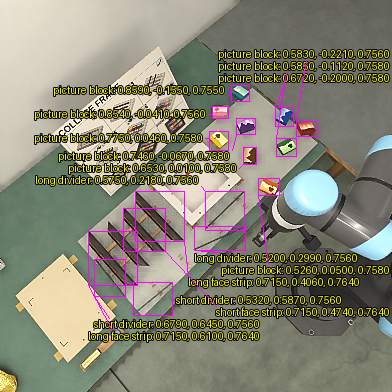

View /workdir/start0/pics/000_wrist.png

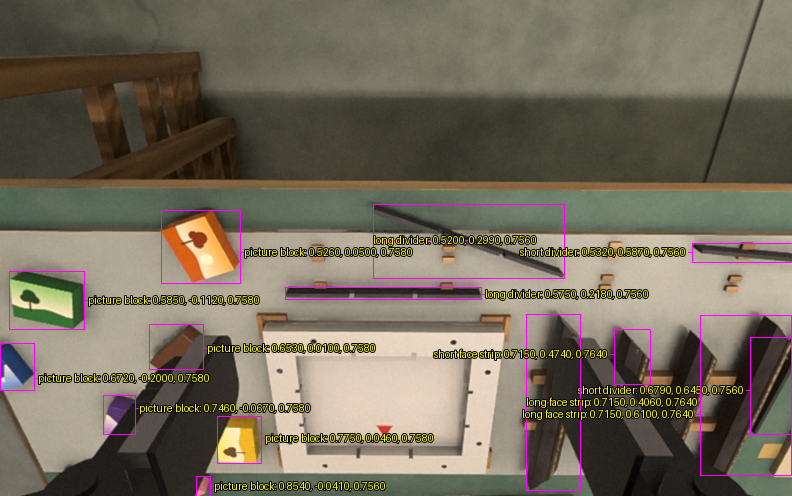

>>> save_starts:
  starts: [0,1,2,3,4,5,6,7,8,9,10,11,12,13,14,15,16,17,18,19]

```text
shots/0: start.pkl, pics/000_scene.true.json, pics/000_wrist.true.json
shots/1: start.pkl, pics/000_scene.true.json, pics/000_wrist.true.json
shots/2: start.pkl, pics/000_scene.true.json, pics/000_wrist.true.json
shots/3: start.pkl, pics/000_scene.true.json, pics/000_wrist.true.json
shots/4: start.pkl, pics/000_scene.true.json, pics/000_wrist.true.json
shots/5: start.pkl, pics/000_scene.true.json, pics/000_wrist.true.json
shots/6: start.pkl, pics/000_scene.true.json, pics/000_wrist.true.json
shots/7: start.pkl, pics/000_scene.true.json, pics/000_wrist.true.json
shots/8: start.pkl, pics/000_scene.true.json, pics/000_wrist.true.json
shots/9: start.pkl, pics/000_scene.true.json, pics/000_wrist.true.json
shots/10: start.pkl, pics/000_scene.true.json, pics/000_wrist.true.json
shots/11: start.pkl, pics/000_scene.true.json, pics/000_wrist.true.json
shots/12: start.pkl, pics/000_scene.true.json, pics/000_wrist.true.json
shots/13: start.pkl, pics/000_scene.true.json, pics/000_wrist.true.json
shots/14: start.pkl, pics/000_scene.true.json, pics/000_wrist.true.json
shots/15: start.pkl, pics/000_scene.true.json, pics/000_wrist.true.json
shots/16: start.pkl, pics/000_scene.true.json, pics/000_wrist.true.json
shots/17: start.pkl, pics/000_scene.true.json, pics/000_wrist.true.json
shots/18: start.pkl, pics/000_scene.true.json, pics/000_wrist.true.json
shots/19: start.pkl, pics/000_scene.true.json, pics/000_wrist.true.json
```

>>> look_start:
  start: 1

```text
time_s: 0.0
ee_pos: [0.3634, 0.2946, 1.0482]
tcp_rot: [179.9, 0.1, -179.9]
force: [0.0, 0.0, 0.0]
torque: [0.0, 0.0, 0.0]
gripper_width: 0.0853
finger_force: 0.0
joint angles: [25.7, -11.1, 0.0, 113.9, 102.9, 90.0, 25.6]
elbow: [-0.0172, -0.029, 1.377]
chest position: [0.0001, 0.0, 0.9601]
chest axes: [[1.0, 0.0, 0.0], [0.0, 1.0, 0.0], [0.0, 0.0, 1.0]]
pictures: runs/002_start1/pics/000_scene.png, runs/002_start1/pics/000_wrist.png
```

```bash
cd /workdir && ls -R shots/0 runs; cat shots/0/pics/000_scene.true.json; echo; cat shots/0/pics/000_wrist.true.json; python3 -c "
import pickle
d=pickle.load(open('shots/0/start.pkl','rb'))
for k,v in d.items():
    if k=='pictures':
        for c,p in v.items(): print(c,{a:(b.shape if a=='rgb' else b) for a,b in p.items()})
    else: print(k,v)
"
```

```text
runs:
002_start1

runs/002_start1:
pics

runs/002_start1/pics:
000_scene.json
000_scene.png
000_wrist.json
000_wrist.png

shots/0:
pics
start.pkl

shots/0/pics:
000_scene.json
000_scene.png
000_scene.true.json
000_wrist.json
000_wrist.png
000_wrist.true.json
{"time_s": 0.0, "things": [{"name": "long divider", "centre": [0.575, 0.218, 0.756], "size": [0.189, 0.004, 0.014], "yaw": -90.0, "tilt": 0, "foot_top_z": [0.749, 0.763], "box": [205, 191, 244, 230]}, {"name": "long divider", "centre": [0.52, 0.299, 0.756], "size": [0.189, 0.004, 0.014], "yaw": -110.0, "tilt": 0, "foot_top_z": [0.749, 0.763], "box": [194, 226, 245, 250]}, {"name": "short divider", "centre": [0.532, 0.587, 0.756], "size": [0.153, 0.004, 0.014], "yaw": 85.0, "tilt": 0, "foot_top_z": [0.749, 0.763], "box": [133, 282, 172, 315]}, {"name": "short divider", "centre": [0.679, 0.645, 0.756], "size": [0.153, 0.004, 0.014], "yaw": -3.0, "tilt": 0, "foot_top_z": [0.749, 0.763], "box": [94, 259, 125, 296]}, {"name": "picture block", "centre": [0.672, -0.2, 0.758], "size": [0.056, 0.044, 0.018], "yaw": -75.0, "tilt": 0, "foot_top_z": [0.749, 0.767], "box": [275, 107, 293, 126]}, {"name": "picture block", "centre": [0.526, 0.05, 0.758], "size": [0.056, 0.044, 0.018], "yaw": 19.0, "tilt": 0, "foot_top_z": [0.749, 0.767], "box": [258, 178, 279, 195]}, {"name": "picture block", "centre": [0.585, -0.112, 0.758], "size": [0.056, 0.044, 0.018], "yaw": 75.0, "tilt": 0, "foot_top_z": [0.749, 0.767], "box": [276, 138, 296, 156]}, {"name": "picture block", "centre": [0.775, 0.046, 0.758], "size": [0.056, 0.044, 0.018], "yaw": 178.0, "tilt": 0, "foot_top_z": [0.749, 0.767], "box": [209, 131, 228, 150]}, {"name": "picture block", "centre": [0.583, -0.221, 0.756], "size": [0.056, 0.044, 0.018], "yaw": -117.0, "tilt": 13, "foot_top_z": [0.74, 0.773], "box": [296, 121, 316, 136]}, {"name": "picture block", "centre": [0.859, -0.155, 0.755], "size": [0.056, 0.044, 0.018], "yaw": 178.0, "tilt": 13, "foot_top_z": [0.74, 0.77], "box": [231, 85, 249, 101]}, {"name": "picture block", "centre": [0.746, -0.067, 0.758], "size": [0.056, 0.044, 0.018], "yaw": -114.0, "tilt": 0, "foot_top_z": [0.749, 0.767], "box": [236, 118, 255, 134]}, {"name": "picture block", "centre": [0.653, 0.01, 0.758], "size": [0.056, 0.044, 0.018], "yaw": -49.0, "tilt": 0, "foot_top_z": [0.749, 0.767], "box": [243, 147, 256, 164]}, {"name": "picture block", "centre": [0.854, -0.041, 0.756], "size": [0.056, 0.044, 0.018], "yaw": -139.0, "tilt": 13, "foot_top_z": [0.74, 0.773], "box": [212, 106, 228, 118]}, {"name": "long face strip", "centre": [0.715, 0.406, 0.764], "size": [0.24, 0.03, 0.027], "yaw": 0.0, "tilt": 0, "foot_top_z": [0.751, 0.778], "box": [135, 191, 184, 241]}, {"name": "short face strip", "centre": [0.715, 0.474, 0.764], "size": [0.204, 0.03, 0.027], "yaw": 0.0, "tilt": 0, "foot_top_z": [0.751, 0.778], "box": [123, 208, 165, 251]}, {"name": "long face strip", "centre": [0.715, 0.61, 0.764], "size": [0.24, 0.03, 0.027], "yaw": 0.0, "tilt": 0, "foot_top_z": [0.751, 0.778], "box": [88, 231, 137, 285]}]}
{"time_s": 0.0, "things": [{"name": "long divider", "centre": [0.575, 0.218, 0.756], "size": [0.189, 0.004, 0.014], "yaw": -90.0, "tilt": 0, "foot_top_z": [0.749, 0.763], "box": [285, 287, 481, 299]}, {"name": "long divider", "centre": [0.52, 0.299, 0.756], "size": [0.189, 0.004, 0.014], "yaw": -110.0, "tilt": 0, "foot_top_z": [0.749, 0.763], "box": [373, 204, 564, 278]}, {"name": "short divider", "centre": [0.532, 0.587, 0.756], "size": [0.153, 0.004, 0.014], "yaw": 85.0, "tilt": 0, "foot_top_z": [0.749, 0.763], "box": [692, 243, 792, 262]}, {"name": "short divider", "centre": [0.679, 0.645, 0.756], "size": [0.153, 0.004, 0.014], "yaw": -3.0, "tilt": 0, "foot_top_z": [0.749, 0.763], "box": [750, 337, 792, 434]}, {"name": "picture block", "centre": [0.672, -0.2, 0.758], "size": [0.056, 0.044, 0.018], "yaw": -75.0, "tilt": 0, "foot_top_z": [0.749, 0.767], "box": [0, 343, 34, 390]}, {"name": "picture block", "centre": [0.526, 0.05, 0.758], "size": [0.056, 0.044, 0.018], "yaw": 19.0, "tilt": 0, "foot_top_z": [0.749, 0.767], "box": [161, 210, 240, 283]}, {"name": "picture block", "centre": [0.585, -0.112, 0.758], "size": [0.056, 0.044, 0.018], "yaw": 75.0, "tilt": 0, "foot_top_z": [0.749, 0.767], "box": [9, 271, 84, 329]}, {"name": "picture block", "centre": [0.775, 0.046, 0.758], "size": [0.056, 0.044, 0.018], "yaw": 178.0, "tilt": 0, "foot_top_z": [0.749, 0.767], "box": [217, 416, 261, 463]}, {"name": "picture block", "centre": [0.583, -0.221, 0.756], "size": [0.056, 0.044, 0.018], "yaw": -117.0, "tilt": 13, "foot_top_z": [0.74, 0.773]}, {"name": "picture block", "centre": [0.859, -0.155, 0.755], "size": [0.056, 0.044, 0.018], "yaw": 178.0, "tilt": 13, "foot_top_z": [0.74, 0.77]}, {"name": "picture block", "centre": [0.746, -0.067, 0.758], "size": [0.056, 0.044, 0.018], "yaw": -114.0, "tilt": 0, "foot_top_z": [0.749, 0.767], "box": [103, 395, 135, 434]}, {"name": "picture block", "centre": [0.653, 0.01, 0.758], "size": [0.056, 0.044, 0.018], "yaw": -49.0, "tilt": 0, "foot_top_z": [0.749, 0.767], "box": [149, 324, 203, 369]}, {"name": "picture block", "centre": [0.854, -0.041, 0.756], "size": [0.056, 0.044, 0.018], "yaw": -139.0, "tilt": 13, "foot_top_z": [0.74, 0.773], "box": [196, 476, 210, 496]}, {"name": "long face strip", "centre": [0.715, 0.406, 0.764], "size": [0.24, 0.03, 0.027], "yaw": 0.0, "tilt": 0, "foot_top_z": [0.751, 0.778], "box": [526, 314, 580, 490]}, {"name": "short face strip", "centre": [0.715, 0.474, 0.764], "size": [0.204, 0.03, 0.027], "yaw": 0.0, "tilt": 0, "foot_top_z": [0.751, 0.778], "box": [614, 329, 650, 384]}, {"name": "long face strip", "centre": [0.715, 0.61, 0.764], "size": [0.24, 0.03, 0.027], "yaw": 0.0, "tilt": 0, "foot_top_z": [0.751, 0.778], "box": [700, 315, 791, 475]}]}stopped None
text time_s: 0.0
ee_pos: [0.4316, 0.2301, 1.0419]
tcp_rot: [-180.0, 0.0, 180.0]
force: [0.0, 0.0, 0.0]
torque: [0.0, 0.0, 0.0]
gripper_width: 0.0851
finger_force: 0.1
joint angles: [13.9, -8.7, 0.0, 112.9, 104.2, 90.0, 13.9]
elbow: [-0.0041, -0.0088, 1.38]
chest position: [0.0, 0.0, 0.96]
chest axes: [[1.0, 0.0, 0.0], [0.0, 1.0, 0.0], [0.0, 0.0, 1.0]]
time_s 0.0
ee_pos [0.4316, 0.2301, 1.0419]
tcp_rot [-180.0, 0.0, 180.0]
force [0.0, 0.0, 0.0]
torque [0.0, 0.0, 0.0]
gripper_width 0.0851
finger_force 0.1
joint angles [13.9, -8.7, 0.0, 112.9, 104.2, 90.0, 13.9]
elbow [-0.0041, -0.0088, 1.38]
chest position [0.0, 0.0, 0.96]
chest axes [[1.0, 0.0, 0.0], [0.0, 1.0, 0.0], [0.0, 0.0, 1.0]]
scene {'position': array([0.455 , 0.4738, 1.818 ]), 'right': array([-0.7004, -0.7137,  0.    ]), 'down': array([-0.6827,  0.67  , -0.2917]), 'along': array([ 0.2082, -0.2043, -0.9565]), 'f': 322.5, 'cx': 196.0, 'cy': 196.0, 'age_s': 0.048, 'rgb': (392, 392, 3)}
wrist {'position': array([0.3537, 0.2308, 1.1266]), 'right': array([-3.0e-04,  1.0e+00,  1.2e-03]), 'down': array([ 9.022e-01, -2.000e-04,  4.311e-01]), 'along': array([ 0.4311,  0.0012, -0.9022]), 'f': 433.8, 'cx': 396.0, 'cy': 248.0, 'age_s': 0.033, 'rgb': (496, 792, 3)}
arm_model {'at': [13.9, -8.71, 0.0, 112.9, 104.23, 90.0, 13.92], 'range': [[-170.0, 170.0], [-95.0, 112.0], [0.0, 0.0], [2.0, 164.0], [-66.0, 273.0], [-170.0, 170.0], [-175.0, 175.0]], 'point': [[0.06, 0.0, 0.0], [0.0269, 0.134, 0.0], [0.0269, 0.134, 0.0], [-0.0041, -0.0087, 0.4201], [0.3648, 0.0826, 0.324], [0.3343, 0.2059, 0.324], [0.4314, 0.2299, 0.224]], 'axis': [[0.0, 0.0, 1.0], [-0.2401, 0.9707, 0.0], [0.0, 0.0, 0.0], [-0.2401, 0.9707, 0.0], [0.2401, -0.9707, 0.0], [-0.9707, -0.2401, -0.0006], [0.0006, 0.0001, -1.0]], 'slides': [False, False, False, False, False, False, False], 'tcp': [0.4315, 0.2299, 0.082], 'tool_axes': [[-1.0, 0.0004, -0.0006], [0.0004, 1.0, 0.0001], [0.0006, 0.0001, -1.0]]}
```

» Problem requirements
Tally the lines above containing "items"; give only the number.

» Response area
2